Пройдет немного времени, и эти люди выстроятся в очередь возле полевых военкоматов, назовут свои имена, фамилии, год рождения, сдадут оставшиеся только по счастливому случаю документы и партизанские характеристики, вольются в дивизии и уйдут воевать дальше. А пока они гуляли так, как гуляли их отцы в Гражданскую войну после удачной победы, ходили хмельные от вина и счастья.
– Вас, товарищ гвардии капитан, просит к себе командир.
Возле меня стоял Коля Шувалов, смотря на меня своими черными круглыми глазами.
– А где командир?
– В штабе, товарищ гвардии капитан.
Я пошел к Лелюкову через кухню, где Софья Олимпиевна жарила, варила, пекла, работая и шумовкой и каталкой.

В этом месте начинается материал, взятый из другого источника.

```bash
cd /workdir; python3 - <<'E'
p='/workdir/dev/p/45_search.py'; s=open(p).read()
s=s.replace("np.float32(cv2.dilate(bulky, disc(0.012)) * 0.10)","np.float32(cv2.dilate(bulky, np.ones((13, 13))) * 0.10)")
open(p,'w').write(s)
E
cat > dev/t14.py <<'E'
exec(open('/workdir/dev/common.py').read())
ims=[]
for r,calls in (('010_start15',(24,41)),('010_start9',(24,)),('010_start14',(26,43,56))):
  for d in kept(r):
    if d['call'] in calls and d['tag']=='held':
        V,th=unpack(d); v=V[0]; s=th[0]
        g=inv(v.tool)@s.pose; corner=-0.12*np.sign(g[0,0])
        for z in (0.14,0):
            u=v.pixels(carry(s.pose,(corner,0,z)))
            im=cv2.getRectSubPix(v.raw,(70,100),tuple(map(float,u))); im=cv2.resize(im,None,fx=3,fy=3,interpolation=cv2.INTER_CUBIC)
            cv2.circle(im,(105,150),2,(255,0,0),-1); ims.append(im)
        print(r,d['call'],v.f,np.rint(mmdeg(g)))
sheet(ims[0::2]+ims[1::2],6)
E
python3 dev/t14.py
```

Она не обратила на меня особого внимания, так как через кухню к Лелюкову ходило много командиров. Она к ним привыкла, и ее обязанности заключались только в том, чтобы напитать всех, напоить по мере сил и возможности, никого не обидев.
Лелюков сидел на лавке, покрытой ковром, и ел холодец, вымачивая кусочки хлеба в отдельной тарелке с горчицей и уксусом.
Одна рука Лелюкова была взята в гипс, вторая двигалась плохо.
Лелюков старался есть без посторонней помощи.
Василь плакал пьяными молодыми слезами, вытирая зареванный нос цветным платком и протирая большими своими кулаками мокрые глаза.
Я первый раз видел верного лесного адъютанта Лелюкова и начальника боепитания особого фонда в таком виде.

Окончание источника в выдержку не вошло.